Photo: AI. Mika Sørensen
Editor's note: This piece covers astrophysics and AI in scientific research — territory that overlaps with our tech and AI beat. The reassignment request is noted; however, the AI-in-science-infrastructure angle sits squarely within this desk's scope, and the piece proceeds on that basis.

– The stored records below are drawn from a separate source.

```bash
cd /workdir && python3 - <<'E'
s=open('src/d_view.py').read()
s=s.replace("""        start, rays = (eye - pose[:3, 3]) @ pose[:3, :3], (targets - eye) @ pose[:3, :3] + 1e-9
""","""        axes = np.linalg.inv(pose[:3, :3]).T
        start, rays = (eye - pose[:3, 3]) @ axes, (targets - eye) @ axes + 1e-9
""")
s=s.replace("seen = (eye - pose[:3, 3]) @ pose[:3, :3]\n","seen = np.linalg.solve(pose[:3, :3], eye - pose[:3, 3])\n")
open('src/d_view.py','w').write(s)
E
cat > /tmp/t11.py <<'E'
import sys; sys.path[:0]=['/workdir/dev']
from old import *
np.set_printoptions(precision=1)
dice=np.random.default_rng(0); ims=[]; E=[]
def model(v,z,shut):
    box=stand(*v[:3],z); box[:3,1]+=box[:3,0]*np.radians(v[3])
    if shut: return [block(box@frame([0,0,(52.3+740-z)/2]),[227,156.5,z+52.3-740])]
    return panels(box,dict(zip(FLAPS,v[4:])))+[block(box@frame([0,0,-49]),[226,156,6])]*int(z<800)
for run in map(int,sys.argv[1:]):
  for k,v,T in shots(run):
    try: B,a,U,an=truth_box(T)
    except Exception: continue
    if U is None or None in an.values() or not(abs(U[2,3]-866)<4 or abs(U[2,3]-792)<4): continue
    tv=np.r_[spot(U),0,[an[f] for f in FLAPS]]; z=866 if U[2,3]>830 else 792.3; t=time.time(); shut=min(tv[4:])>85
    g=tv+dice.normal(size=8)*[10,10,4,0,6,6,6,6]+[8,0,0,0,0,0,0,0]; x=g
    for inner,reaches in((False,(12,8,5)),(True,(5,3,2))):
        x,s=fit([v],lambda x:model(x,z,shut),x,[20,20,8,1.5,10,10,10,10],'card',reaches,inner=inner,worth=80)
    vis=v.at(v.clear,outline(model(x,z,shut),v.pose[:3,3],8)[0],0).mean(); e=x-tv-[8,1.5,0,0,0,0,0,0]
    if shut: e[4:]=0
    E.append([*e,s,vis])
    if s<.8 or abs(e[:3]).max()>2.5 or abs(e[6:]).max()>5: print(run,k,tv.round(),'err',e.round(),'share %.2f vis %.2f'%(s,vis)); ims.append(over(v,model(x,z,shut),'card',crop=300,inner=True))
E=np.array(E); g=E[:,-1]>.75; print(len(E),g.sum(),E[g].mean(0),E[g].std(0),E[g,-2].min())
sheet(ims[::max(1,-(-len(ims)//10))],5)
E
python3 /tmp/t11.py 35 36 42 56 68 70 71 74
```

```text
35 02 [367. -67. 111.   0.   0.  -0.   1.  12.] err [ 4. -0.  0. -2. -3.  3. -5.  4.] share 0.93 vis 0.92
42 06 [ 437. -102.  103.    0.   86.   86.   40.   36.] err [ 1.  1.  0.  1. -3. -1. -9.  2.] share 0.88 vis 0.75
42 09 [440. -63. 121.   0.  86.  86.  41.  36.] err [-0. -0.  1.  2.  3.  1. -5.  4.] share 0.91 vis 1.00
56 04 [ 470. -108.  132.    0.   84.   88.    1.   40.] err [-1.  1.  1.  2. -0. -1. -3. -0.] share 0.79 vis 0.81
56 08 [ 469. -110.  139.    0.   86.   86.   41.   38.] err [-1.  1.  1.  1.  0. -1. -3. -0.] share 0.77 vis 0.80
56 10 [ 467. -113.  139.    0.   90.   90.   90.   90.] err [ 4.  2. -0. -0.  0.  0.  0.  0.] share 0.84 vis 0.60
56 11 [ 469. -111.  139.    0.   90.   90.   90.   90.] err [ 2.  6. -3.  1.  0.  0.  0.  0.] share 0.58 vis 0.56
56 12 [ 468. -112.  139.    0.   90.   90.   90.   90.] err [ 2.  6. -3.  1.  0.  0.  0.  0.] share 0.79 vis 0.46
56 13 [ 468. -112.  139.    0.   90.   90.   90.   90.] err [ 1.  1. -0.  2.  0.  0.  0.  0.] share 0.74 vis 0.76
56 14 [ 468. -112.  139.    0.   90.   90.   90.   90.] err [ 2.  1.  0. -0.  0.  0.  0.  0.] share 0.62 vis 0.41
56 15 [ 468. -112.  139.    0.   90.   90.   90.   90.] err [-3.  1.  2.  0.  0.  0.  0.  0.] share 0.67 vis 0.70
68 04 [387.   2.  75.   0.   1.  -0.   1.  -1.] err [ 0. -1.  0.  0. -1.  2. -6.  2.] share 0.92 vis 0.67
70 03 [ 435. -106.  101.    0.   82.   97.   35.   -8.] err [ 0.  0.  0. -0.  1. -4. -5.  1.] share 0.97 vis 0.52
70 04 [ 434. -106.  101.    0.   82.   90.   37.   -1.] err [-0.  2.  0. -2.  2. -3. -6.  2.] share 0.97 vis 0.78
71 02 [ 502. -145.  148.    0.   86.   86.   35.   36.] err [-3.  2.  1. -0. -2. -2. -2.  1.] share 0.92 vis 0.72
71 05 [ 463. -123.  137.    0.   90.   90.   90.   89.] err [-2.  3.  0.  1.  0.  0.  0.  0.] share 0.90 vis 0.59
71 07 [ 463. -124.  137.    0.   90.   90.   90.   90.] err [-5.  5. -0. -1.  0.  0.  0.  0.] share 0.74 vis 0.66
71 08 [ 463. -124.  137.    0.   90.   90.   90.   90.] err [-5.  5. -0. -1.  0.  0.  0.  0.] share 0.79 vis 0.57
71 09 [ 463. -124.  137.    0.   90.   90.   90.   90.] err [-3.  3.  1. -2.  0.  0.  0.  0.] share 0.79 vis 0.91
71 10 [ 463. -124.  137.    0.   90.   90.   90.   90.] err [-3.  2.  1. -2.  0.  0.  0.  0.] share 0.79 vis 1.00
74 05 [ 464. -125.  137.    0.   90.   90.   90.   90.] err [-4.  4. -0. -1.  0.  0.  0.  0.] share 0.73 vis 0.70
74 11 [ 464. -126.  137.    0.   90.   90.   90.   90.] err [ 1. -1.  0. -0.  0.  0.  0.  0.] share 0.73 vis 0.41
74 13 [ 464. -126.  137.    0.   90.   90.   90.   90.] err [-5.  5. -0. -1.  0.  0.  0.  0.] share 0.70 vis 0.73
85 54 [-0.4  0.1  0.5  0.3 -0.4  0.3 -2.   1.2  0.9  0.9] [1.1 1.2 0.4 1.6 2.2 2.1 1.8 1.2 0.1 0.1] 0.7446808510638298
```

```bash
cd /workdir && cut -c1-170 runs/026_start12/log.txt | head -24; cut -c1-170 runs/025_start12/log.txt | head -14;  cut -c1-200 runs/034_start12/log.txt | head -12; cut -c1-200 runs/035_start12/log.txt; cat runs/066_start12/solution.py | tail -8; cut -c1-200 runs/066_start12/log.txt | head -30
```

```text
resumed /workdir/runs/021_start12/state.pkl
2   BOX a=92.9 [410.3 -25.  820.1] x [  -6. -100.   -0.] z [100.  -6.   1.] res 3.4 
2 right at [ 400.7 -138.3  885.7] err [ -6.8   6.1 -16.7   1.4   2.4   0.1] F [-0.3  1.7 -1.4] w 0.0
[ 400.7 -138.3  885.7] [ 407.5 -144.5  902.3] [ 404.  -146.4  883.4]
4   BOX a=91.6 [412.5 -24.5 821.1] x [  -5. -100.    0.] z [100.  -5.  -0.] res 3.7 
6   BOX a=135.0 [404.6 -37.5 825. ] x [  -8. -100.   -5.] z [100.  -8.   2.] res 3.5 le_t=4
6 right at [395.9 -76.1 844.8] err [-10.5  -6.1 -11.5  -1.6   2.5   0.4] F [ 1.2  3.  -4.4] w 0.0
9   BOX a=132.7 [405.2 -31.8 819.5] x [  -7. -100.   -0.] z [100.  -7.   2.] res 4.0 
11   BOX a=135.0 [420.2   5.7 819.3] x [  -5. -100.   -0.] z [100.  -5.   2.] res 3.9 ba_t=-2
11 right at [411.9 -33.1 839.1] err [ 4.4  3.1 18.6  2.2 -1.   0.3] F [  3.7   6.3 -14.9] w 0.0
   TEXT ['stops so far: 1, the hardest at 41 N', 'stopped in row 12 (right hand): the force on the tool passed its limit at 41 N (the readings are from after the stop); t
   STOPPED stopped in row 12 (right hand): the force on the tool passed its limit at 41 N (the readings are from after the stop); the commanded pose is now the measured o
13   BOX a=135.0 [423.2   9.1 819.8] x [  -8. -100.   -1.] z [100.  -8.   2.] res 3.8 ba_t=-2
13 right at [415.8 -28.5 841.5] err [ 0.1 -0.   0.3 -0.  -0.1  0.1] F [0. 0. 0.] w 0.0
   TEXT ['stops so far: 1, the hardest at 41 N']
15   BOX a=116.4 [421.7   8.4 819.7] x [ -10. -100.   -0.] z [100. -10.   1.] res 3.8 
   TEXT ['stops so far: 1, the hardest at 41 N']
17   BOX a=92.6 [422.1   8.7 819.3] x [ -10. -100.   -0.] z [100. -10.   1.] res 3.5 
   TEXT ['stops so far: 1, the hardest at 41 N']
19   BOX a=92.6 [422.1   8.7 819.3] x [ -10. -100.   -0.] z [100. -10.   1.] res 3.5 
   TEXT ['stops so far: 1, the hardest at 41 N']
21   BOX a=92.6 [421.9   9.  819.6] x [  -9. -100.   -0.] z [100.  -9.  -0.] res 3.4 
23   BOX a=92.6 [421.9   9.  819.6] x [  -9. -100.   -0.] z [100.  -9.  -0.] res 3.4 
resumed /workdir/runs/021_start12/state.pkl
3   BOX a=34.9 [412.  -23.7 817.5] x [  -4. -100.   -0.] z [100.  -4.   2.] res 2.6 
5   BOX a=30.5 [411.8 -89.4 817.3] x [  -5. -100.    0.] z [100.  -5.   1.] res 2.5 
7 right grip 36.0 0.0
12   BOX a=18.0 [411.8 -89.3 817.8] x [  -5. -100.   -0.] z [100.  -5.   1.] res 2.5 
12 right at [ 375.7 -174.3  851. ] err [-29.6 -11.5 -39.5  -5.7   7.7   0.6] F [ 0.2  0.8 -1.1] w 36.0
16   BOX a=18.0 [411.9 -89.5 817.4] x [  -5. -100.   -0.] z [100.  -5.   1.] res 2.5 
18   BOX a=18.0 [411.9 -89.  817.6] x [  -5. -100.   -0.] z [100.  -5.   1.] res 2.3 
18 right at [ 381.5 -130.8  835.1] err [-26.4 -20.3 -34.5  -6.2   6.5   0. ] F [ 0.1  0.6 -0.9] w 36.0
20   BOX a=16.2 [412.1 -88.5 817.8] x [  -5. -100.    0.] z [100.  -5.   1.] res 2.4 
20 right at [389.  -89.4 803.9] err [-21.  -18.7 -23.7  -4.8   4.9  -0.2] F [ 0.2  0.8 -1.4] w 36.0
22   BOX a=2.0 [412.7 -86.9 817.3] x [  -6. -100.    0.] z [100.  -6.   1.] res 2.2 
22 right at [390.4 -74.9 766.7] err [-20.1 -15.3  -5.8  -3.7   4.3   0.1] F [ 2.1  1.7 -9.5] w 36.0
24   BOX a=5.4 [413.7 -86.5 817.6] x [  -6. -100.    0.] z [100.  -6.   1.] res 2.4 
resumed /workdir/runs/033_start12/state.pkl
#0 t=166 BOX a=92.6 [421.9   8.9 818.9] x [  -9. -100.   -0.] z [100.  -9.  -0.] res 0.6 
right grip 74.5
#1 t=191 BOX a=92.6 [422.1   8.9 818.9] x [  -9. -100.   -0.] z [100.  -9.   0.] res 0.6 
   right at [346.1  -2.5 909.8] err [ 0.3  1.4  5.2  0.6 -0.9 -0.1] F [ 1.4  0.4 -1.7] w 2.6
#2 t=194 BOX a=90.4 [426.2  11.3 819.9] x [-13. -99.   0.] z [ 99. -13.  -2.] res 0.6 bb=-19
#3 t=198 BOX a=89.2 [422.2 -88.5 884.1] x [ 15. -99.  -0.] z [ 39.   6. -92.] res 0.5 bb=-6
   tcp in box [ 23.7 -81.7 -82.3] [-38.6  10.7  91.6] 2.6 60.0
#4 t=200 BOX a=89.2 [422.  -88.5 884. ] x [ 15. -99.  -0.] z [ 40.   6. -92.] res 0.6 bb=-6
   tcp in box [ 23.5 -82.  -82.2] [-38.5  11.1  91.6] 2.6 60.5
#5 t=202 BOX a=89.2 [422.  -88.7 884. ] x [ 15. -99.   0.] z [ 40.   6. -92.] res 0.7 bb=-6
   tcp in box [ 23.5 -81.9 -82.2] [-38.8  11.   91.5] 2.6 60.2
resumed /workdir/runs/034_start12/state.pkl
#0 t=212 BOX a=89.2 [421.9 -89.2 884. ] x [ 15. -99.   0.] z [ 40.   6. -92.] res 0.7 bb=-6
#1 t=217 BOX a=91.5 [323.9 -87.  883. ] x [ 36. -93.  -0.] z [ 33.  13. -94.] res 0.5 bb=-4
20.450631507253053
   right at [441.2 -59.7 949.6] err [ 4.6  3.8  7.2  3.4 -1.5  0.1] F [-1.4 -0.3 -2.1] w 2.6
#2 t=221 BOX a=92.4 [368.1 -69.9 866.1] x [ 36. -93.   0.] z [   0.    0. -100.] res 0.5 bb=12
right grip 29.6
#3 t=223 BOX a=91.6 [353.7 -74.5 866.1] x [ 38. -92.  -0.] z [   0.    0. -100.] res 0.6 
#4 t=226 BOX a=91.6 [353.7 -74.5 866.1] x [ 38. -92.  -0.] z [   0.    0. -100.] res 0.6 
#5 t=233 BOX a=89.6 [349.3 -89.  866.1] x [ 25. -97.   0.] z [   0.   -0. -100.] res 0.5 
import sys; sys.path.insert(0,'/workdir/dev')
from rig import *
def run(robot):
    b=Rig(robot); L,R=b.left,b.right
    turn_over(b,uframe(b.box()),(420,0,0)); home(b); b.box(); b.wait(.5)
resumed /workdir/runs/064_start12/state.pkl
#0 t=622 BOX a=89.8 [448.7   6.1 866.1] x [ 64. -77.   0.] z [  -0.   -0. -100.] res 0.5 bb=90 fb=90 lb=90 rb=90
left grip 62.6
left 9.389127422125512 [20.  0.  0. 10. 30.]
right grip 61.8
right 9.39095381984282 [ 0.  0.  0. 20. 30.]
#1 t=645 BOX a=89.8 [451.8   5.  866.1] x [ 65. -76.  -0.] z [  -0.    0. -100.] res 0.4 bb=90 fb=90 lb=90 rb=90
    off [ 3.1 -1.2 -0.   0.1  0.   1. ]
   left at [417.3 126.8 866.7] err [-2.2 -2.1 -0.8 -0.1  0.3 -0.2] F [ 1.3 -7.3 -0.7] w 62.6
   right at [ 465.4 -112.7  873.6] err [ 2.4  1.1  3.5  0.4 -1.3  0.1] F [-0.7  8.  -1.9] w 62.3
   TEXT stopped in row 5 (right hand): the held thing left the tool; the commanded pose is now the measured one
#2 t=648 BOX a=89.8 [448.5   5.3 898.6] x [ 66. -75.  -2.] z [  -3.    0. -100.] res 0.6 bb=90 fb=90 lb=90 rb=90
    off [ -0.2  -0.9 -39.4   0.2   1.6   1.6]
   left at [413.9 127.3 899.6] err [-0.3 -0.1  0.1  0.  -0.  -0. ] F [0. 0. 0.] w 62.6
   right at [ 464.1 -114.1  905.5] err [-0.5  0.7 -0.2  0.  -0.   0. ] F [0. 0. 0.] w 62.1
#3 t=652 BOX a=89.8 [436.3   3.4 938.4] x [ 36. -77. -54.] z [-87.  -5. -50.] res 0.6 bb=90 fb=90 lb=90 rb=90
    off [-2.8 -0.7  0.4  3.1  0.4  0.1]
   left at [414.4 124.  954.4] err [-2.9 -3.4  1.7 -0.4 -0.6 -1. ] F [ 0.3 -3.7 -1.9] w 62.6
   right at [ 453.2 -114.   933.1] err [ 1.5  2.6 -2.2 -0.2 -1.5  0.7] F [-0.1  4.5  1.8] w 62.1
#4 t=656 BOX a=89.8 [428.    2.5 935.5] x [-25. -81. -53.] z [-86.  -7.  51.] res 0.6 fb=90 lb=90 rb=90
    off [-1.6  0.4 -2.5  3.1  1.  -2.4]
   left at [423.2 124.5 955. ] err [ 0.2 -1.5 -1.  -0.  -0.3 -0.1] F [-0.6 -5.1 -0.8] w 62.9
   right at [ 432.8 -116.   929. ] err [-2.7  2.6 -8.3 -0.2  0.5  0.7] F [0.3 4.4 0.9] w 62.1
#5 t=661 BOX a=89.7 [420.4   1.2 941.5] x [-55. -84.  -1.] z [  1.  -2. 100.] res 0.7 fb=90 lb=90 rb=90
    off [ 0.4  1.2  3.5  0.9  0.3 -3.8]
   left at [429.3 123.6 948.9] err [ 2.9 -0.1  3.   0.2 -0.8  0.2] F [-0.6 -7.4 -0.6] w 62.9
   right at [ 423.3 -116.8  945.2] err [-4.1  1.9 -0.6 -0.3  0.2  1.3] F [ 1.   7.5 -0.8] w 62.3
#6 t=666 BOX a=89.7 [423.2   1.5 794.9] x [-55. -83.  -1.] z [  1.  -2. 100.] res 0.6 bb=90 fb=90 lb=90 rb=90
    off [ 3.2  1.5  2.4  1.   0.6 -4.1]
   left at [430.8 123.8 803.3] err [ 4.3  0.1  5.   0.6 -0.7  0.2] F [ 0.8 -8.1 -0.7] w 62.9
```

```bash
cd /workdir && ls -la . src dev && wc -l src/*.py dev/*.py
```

A quasar is, at its core, a feeding event. A supermassive black hole — somewhere between a million and a billion times the mass of the sun — has been perturbed, usually by a galaxy collision, and gas is falling toward it in a screaming vortex. The gas can't all get in at once; the black hole is a choke point. So it piles up, forms an accretion disc, heats by friction to temperatures that make the sun look tepid, and radiates somewhere around ten percent of its infalling mass as pure energy. Not visible light. X-rays.
That's the picture astrophysicist Matt O'Dowd lays out in a recent episode of StarTalk, alongside Neil deGrasse Tyson and comic co-host Chuck Nice. O'Dowd, an associate professor at CUNY Lehman College and host of PBS Space Time, has spent his research career staring at these objects. The conversation ranges from the basic mechanics of quasars to gravitational lensing to the question that now shadows every corner of observational astronomy: what happens when your instruments generate more data than any human team can process?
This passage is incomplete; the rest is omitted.